For everyone having issues with their BIOS or UEFI not recognizing their new M.2 NVMe SSD's, you have another option that usually works great. Either DUET or Clover UEFI bootloaders, booted from USB.
My Motherboard is a old 2010 Asus x58, and I use Clover. I installed clover to a fast SanDisk USB, then I set the legacy BIOS to Plug and Play OS = YES. Then I installed my new Samsung SM961 NVMe SSD. I set the BIOS boot order to boot to the Clover USB, then I launched Windows 10 installer from USB 3.0, installed Windows in normal UEFI mode onto the GPT partitioned SM961. Windows 10 is installed as the boot drive and it works PERFECTLY on a 7 year old system. I then set Clover to automatically boot Windows in 1 second. I then installed the latest Samsung NVMe drivers into the Samsung NVMe controller under Storage Controllers in Device Manager. It's about 8 times faster than a SATA II SSD now, and 3.5 times faster than a single SATA III connection.

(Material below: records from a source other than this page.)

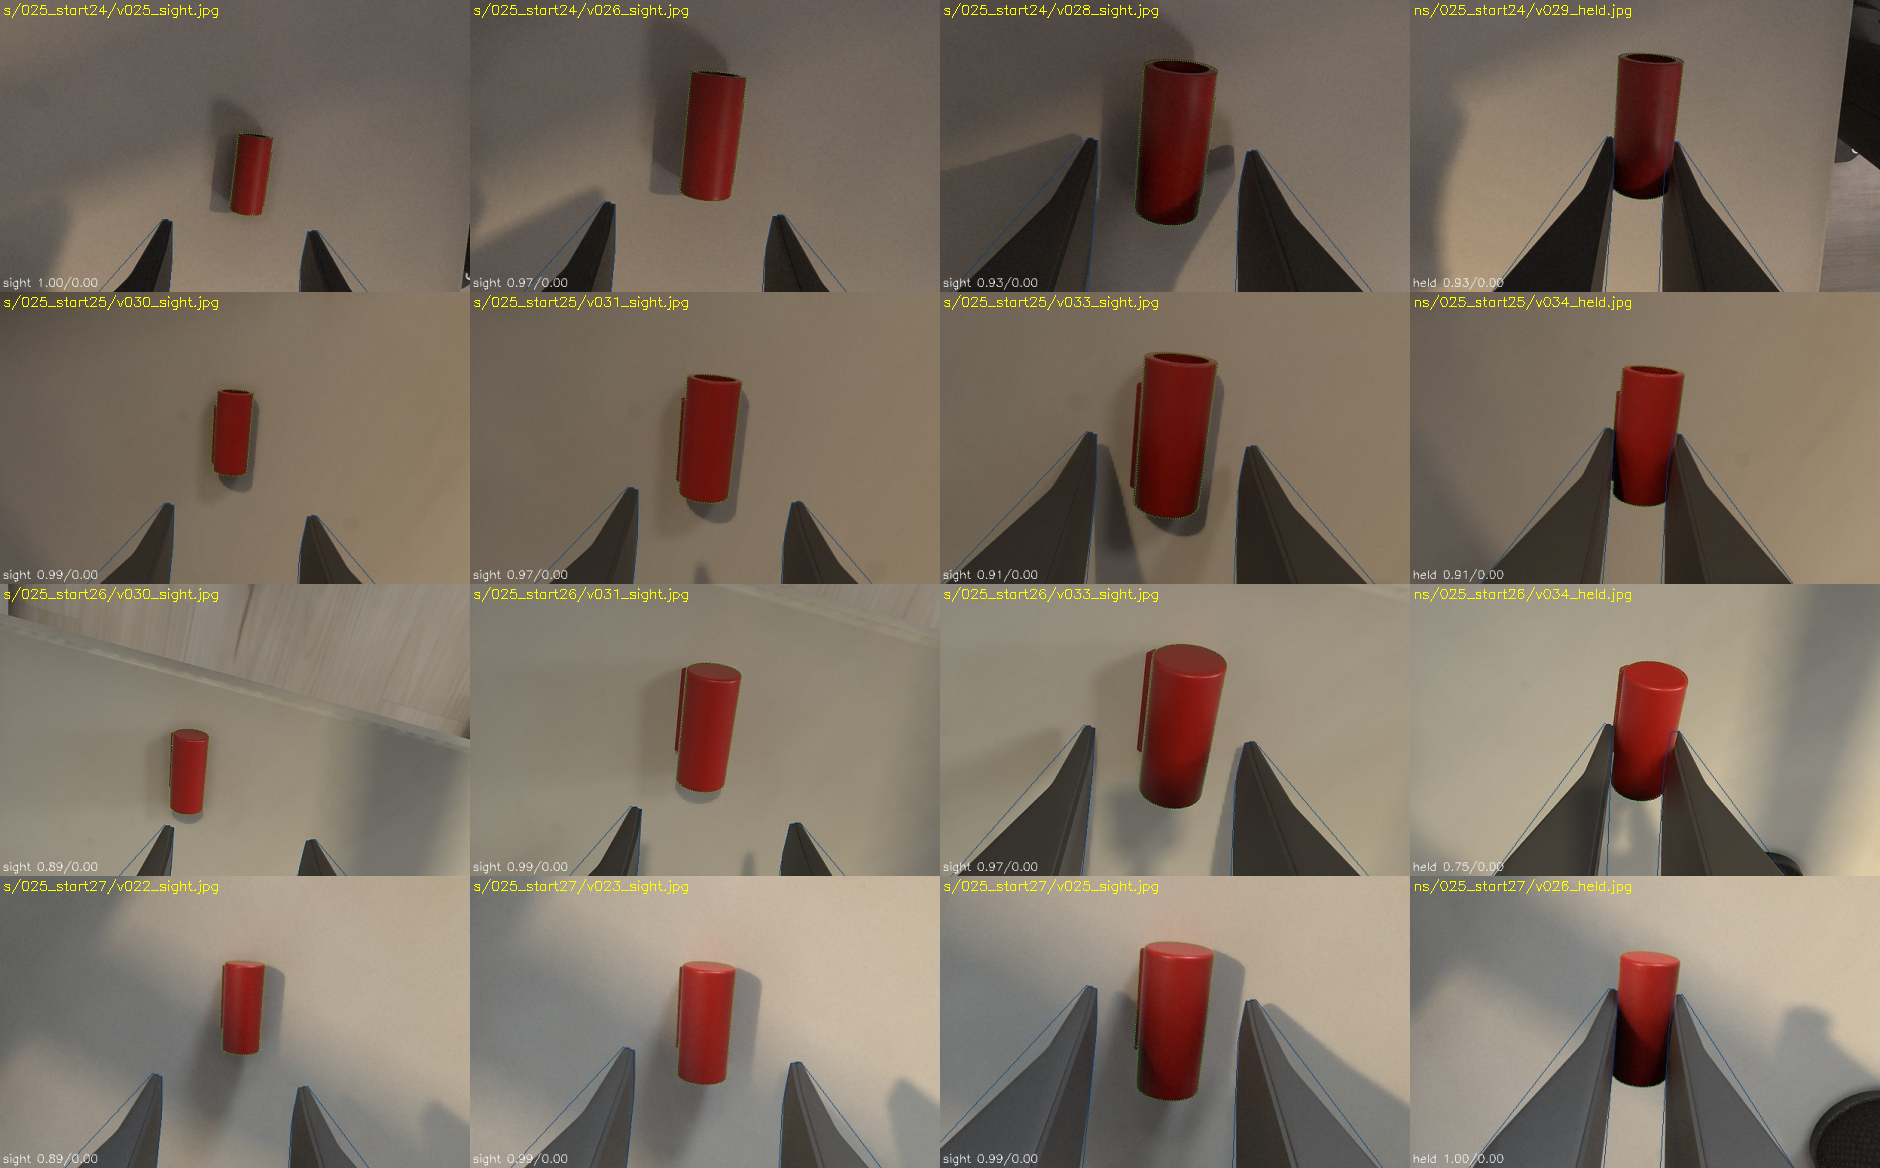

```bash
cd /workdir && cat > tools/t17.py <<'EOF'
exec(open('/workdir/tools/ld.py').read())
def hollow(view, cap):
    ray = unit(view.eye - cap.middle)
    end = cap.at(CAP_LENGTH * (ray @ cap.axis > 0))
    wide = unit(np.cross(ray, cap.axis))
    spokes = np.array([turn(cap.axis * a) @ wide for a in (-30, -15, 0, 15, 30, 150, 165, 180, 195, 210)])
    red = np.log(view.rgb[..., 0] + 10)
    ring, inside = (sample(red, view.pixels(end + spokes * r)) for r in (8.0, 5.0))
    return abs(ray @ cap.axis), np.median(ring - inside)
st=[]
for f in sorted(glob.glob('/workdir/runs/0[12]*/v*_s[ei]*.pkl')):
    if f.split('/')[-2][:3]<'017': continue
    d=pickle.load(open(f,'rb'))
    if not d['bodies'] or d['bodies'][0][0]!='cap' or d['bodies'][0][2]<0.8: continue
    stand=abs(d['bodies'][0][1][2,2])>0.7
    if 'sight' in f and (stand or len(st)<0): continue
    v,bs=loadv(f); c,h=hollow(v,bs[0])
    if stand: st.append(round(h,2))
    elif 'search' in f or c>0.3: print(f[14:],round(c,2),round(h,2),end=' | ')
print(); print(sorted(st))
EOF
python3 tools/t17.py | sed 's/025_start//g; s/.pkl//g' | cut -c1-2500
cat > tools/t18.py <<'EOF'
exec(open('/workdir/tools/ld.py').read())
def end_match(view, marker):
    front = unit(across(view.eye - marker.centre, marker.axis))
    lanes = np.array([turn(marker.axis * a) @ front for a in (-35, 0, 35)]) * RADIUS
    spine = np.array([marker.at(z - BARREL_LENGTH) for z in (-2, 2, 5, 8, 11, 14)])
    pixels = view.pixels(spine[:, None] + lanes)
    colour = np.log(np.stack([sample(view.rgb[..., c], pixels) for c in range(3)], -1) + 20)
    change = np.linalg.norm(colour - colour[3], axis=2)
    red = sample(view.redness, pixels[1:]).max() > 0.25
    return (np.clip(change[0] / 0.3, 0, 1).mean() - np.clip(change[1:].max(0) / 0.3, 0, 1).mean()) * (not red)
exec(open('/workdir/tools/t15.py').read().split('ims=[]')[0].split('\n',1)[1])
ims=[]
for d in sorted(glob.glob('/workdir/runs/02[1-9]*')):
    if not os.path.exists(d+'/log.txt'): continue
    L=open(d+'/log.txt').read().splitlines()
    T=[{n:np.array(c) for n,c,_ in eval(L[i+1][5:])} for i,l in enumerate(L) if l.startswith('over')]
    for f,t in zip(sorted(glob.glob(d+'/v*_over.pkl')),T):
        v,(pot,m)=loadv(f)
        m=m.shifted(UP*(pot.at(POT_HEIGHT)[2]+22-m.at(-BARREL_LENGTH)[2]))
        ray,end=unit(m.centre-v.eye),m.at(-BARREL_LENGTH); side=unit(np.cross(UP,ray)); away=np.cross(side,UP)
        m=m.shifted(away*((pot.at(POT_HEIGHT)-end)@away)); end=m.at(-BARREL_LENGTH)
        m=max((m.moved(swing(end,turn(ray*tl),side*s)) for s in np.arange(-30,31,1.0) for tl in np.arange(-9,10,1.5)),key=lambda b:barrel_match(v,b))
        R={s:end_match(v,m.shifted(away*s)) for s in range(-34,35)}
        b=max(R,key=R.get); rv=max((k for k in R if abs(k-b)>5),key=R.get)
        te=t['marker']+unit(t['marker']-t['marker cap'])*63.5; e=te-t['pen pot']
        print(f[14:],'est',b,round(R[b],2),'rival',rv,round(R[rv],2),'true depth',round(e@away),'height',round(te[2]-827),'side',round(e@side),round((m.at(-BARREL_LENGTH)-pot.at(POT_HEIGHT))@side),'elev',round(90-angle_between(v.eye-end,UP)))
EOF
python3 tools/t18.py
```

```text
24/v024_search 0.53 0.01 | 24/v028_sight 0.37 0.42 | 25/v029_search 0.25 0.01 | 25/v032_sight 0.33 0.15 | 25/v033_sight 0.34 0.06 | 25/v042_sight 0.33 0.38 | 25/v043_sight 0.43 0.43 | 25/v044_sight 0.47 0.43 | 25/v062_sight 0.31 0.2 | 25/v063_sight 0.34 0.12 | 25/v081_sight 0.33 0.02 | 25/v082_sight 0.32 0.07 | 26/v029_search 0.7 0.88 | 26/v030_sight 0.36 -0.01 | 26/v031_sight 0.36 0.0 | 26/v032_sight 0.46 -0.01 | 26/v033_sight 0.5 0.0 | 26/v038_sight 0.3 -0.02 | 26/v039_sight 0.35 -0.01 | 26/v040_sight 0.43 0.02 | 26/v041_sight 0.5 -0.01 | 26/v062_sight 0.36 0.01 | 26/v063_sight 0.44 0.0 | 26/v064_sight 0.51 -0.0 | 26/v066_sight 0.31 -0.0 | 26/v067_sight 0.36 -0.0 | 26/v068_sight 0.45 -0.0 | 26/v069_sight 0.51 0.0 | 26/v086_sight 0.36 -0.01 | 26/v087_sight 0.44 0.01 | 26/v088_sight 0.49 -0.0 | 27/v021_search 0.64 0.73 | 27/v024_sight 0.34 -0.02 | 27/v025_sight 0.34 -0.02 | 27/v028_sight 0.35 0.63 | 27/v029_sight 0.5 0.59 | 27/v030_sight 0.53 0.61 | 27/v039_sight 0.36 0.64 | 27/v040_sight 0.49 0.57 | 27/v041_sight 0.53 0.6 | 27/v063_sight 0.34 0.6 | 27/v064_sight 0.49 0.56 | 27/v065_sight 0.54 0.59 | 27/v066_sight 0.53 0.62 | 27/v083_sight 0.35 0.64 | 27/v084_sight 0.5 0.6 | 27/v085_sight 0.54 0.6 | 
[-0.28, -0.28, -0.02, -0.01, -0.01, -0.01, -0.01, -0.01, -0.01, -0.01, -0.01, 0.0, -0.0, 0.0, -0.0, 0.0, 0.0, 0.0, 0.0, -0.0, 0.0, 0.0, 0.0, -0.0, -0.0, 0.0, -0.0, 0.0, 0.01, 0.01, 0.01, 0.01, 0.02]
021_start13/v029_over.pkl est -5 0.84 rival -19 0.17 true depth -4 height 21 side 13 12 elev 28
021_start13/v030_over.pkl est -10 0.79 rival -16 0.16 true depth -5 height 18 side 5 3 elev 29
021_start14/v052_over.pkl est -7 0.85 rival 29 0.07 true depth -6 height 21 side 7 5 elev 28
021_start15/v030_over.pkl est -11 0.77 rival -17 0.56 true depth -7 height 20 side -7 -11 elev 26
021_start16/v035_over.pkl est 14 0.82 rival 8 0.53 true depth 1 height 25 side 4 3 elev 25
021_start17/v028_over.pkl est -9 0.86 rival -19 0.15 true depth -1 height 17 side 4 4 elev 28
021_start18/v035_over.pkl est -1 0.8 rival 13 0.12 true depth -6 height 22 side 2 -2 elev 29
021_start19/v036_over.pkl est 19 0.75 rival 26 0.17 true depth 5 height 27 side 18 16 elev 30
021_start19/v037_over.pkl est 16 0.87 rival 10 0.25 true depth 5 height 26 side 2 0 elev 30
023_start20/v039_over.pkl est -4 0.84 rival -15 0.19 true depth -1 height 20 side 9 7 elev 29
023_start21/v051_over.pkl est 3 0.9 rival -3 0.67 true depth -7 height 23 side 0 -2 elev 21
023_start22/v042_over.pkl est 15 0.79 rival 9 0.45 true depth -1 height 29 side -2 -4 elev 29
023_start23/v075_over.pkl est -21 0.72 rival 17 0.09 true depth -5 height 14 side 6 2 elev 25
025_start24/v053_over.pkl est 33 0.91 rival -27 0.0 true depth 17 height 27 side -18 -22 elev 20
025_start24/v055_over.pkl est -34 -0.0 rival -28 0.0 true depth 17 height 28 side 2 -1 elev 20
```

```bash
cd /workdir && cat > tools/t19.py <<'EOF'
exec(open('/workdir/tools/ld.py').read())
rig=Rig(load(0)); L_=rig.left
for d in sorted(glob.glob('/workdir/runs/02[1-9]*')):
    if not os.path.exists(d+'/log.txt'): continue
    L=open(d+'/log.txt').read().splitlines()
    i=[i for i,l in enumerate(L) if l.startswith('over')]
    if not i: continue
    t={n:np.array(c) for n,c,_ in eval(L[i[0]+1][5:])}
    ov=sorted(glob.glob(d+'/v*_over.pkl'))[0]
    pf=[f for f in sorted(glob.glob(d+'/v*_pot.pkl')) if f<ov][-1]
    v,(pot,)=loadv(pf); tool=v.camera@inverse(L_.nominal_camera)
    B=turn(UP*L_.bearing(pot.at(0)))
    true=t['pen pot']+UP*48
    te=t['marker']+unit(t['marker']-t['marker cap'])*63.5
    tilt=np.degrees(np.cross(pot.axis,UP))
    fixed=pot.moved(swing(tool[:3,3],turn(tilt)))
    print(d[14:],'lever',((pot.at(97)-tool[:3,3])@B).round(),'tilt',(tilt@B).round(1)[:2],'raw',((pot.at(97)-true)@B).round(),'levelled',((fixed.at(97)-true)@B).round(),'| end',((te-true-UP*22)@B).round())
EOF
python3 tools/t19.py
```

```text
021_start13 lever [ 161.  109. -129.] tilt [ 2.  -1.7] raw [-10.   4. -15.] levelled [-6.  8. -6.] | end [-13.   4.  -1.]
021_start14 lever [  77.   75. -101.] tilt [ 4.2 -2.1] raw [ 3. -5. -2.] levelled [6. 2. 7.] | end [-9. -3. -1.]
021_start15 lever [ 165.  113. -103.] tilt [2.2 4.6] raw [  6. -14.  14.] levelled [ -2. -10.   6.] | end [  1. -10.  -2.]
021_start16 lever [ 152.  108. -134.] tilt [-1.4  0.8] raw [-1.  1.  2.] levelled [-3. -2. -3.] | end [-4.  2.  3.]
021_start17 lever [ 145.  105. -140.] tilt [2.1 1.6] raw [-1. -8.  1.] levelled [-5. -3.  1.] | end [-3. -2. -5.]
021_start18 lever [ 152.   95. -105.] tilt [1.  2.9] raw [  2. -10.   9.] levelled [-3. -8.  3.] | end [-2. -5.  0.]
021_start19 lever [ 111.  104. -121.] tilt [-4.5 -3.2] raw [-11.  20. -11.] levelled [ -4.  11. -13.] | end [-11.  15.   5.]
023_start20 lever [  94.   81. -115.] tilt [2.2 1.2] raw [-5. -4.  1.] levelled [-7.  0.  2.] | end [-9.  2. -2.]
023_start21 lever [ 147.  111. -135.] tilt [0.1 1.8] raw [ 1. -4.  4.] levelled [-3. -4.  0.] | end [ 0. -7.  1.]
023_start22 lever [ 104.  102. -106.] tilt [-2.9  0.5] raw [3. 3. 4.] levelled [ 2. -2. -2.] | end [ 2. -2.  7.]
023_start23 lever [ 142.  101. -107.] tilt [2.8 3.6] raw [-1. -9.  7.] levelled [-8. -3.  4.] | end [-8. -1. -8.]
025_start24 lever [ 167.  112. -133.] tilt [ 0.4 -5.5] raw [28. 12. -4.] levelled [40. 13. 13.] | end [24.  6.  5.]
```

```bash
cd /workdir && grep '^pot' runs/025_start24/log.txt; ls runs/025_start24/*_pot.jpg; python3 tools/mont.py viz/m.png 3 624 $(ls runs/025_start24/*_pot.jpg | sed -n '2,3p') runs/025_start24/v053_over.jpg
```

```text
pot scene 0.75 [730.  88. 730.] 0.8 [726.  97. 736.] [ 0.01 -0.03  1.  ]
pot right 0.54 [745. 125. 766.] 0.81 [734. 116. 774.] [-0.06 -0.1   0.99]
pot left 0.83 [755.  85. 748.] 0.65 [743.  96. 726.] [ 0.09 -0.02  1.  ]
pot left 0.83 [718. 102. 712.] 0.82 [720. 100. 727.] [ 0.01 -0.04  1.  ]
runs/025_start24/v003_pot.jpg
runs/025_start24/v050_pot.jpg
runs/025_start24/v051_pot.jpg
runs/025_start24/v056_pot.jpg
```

Booting ANY NVMe SSD from Legacy BIOS Motherboards:
https://audiocricket.com/2016/12/31/booting-samsung-sm961-on-asus-p6t-se-mainboard/
Booting any NVMe SSD from UEFI based Motherboards:
http://www.win-raid.com/t2375f46-Guide-NVMe-boot-without-modding-your-UEFI-BIOS-Clover-EFI-bootloader-method.html
You can even modify your UEFI based motherboards bios possibly, just look for the guides on the win-raid website. I have been successful on every system so far even ones as old as 10 years. If you do not want to mod anything, pick up the Samsung 950 Pro, it has a built in legacy option rom that the older systems will usually see as a IDE controller. The BIOS will initialize it as a IDE device, but once the OS loads it will load it as a NVMe device.
NOTE: Make sure your M.2 port is PCIe based and not SATA based. If it is SATA M.2, then the best SSD you can do is probably the Samsung EVO M.2 SSD, which is no different than a normal SATA SSD.